City grasshoppers and country grasshoppers

16januari2013
Source: nationalgeographic.com, photo by GU Tolkiehn
Grasshoppers from urban (= noisy) areas make more noise to attract females than grasshoppers from more rural, quiet areas. They also do this in a quiet lab environment, which suggests that it is not a temporary, spontaneous adaptation.
Ecologist Ulrike Lampe and her colleagues from Bielefeld University (Germany) collected 188 male bow-winged grasshoppers (Chorthippus biguttulus), a common species in the grasslands of central and northern Europe. Half of the grasshoppers were collected in quiet, more rural areas, and the other half in noisier environments such as those near busy roads. The males were exposed to females of their species and sang their songs of love. This mating song is two seconds long and they ‘sing’ it by rubbing their hind legs against their front wings. The city grasshoppers, but not their country counterparts, amplified their bass tones.

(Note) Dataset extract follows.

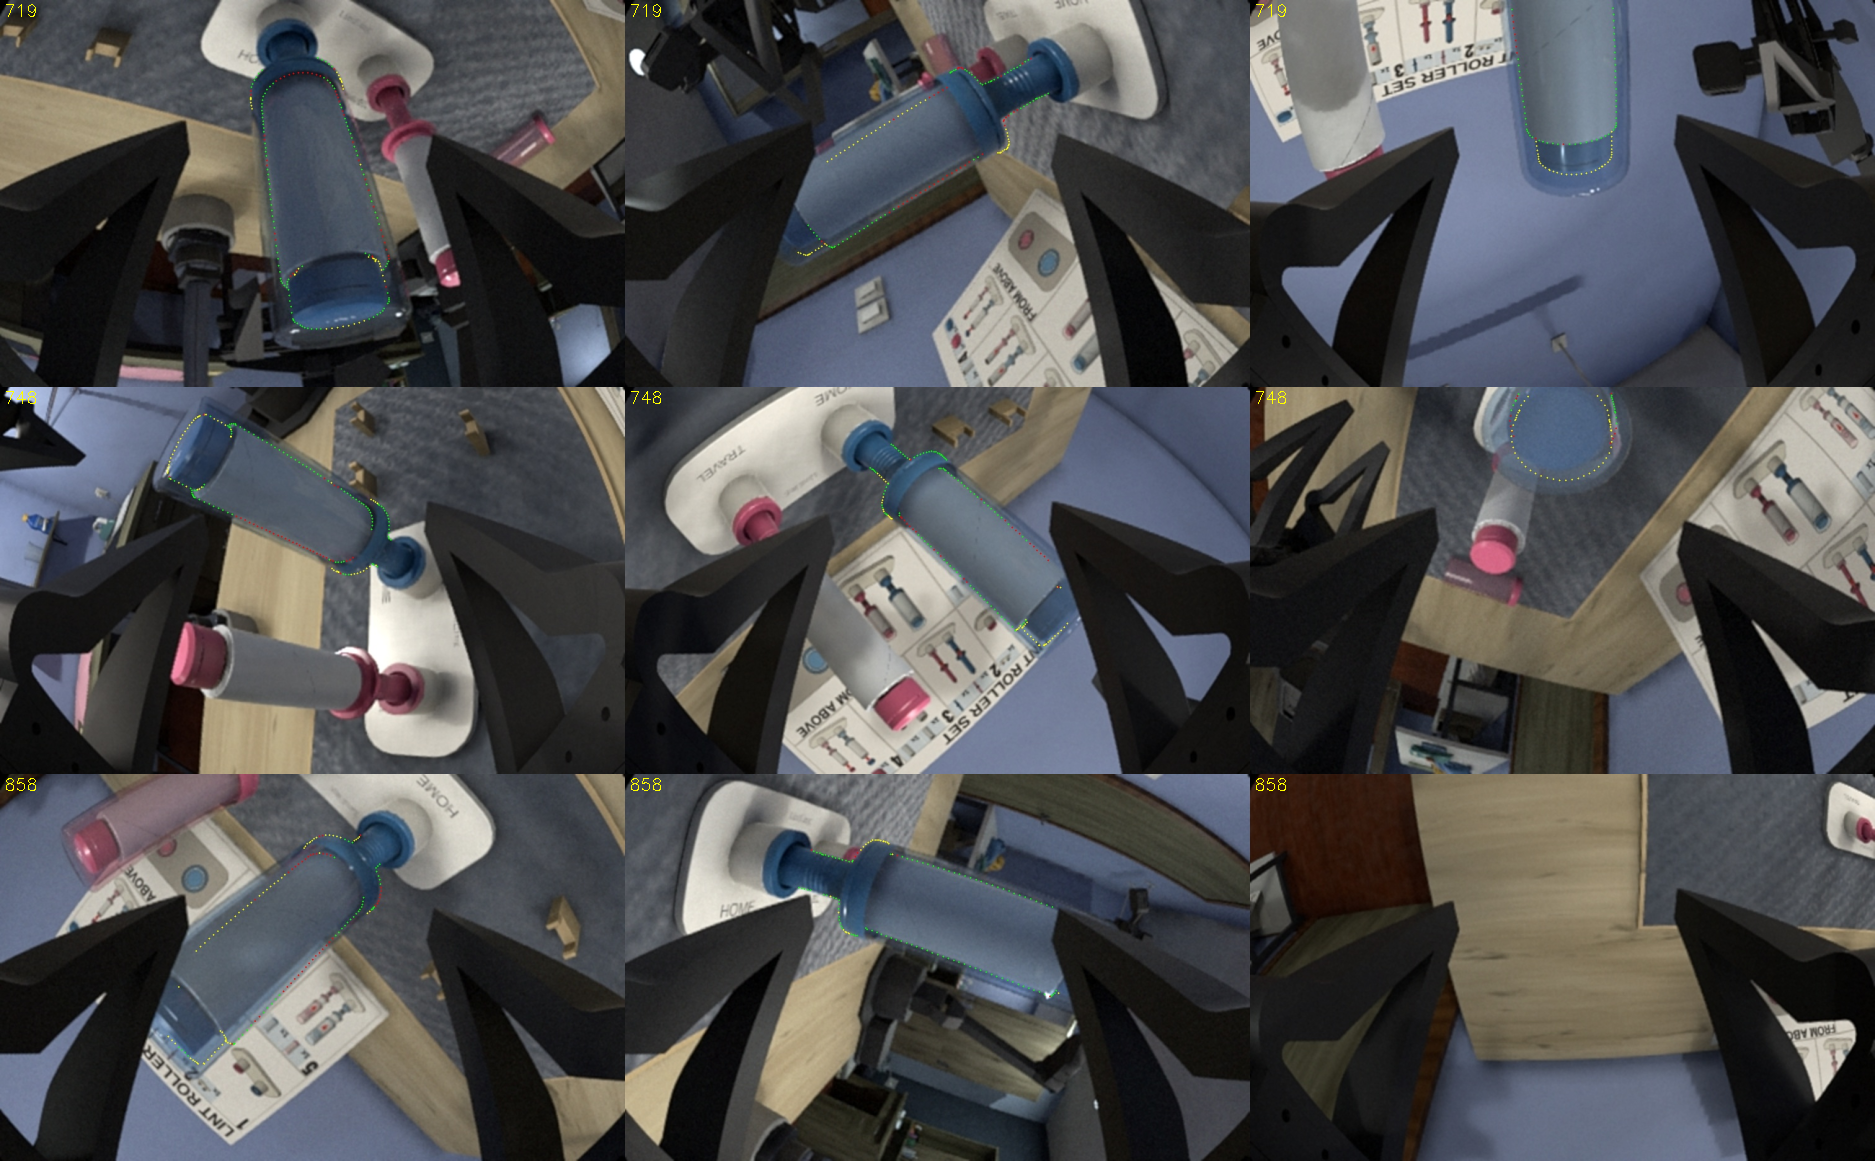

The explanation for this alteration in their song is that the louder bass tones are more audible above the traffic noise that otherwise would disturb the insects’ mating ritual. The fact, say the researchers, that the urban grasshoppers also sing more loudly in the quiet lab indicates it is not a spontaneous adaptation to noise, but a long-term effect.

Earlier research had already demonstrated that human-produced noise influences the calls of birds, whales and frogs. This is the first study to discover a similar effect in insects. Lampe suspects that the effect is not only present at the side of roads, but also in other noisy locations, such as construction zones, airports and train stations. The results of the experiments are described in an article in Functional Ecology.